Von Katrin Pasieka-Zapf und Lisa Sebald

Mit seinem rechten Fuß steht Bastian Weiß auf einem nur wenige Zentimeter breiten Vorsprung. Mit den Fingerspitzen versucht er den nächsten Griff zu berühren. Die Wand hat einen leichten Überhang, den nächsten Tritt zu erreichen, kostet Kraft. Loslassen und aus drei Metern abstürzen, ist in der Boulderhalle in Weiden zwar relativ ungefährlich, aber der Ehrgeiz es zum sogenannten "Top" zu schaffen, ist groß. Schon nach wenigen Sekunden heißt es für den Profi: Geschafft! Mit einem Sprung geht es zurück auf die dicke Weichbodenmatte.

Eine soziale Sportart

Bastian Weiß ist seit 2014 im Boulderverein aktiv. Er engagiert sich im sogenannten "Schrauberteam", das heißt er ist für alle Routen zuständig und platziert die Griffe an den Wänden. "Beim Bouldern kommt es nicht nur auf die Muskelkraft an", sagt der 37-Jährige.
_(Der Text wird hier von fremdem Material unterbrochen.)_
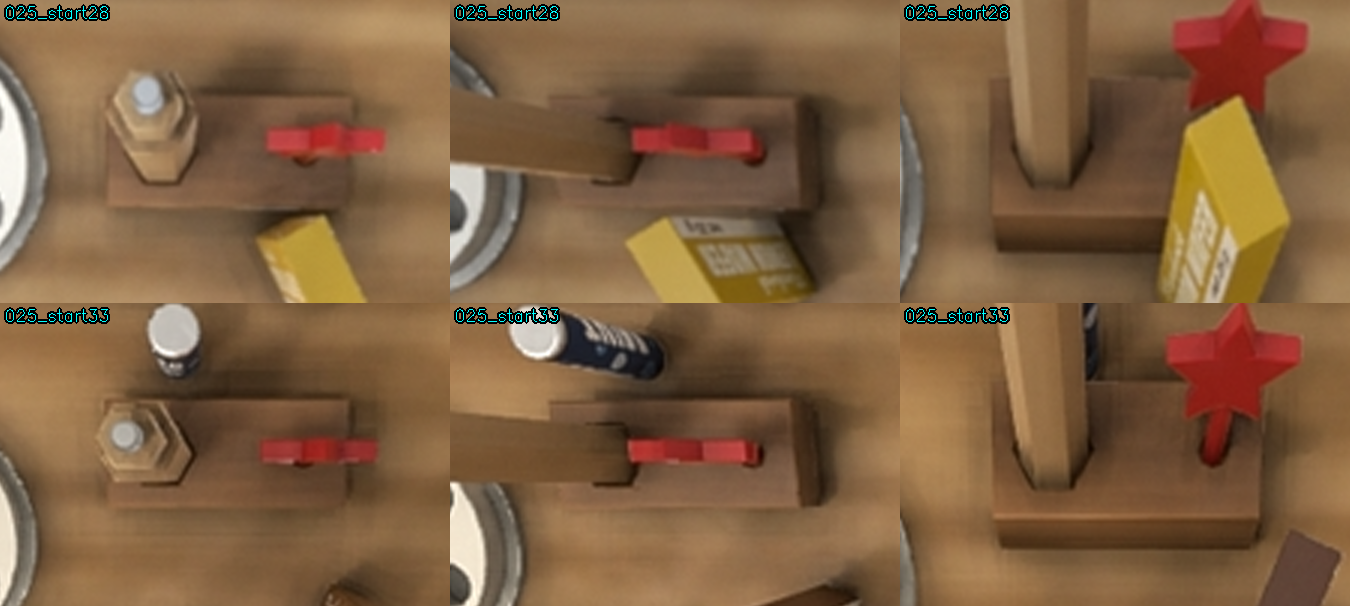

Um die vorgegebenen Routen zu bezwingen, spielen die richtige Bewegungstechnik, Fantasie und Kreativität eine wichtige Rolle. "Wer sich gerne eine Strategie zurecht legt oder gerne tüftelt, ist beim Bouldern deshalb genau richtig", sagt er. Das Schöne: Klettern kann man alleine, im Team oder mit Freunden. Beim Austausch über eine mögliche Route oder Technik komme man schnell mit anderen ins Gespräch. Es sei ein sehr sozialer Sport, so Weiß. Vielleicht wird Bouldern – das Klettern ohne Seil – auch aus diesem Grund immer beliebter. Laut Deutschem Alpenverein (DAV) gibt es in Deutschland weit über 500 Kletter- und Boulderhallen, Tendenz steigend. Rund 220 Anlagen werden von den Sektionen des DAV betrieben, 200 weitere von kommerziellen Anbietern. Ergänzt werden die großen Kletteranlagen von kleineren Wänden, die beispielsweise in Fitnesscentern, Schulen, Universitäten oder Reha-Einrichtungen zu finden sind.

Das Glashaus in Weiden

Dem Kletter- und Bouldersport können Interessierte auch in Weiden nachgehen. "Fünf Freunde wollten 2013 die lokale Kletterszene in Weiden zusammenbringen und eine regionale Trainingsmöglichkeit schaffen", erzählt Weiß. Ein ehemaliges Gewächshaus funktionierte die Gruppe dann zur Boulderhalle um - mit einem Trainingsbereich im Freien. Mittlerweile gibt es bereits zwei Hallen. 500 Quadratmeter Kletterfläche mit Tageslicht und frischer Luft stehen allen Interessierten zur Verfügung. Und die Nachfrage ist groß: 250 Mitglieder hat der Boulderverein Glashaus derzeit.

Die Regeln

Bouldern und Klettern sind zwar ähnlich, allerdings gibt es dennoch große Unterschiede: "Klettern findet in großen Hallen oder draußen statt – mit Sicherung von Seilen und Helmen. Beim Bouldern braucht man das Ganze nicht. Bequeme Kleidung mit viel Bewegungsfreiheit ist am wichtigsten", sagt Weiß. Zur Ausrüstung gehören zudem spezielle Schuhe und Magnesium für die Hände. Beides kann vor Ort gegen eine Gebühr ausgeliehen werden. Fertig gekleidet, geht es dann an die Kletterwand. Die Routen sind mit verschiedenen Farben nach ihrer Schwierigkeit markiert. Neueinsteiger starten im Glashaus mit der blauen Route – Schwierigkeitsgrad "schwer". Bastian Weiß lacht und sagt: "Für Anfänger gibt es nämlich nichts Leichtes."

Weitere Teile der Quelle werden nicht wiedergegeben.